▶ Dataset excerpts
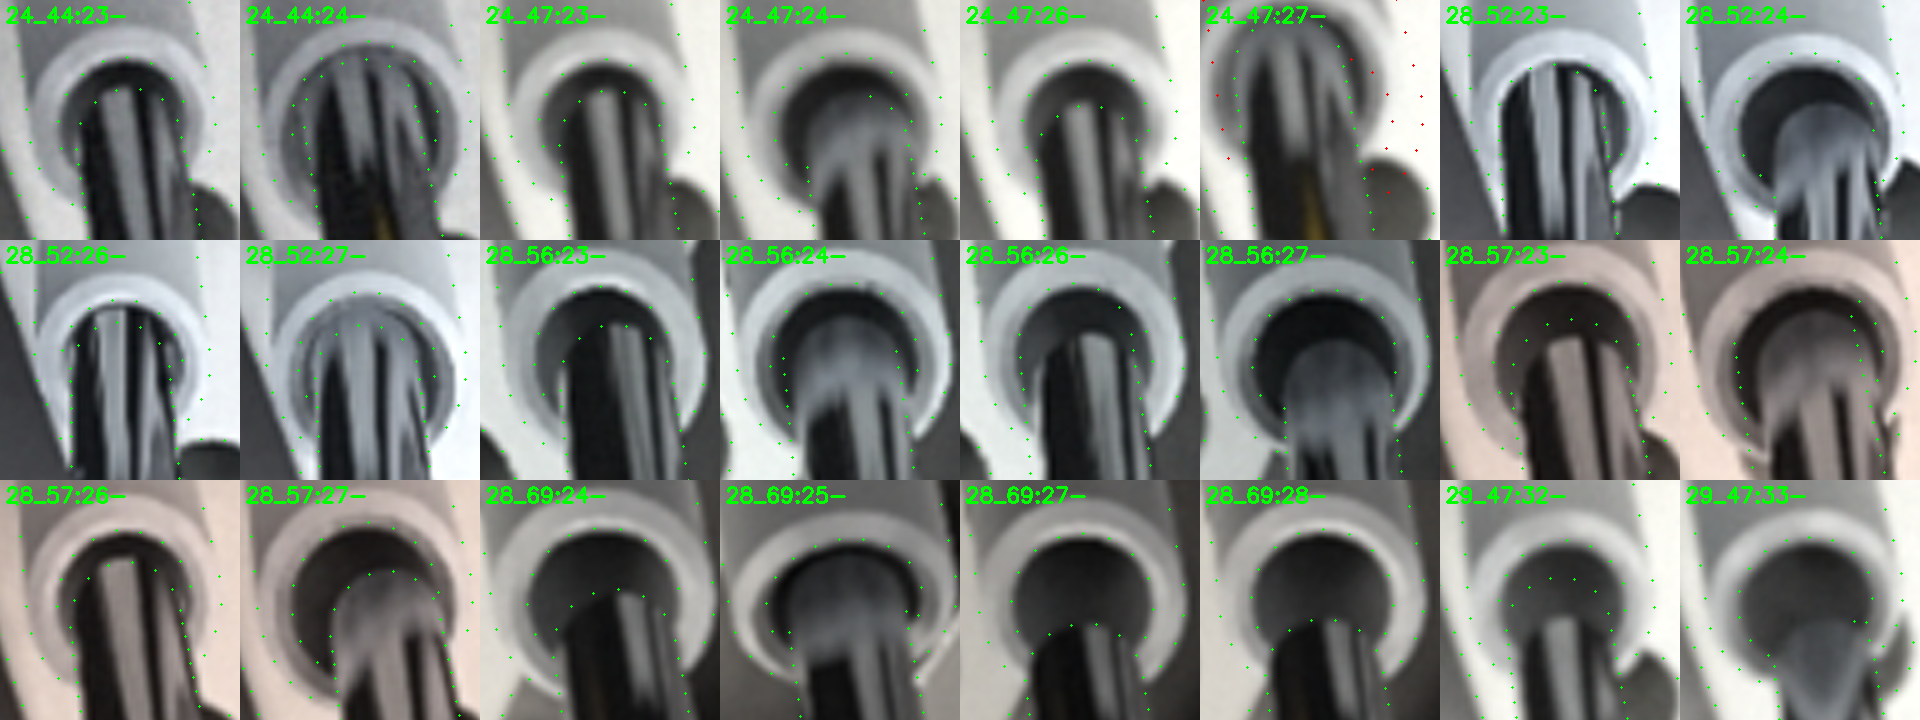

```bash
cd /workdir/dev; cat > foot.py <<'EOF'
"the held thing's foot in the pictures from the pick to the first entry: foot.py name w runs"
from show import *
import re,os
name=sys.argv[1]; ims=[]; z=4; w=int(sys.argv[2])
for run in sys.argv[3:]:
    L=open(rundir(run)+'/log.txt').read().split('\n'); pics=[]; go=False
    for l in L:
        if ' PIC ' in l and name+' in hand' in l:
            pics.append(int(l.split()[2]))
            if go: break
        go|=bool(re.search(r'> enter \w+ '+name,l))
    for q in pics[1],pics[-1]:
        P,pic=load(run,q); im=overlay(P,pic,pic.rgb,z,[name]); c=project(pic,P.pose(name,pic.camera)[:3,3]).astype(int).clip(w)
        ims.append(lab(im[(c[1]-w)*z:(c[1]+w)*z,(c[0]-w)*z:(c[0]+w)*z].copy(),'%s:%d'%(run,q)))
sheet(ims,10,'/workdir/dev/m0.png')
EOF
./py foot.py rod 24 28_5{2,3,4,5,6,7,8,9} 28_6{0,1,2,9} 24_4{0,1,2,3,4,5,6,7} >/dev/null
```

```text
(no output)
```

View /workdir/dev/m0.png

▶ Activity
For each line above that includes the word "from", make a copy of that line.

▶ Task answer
"the held thing's foot in the pictures from the pick to the first entry: foot.py name w runs"
from show import *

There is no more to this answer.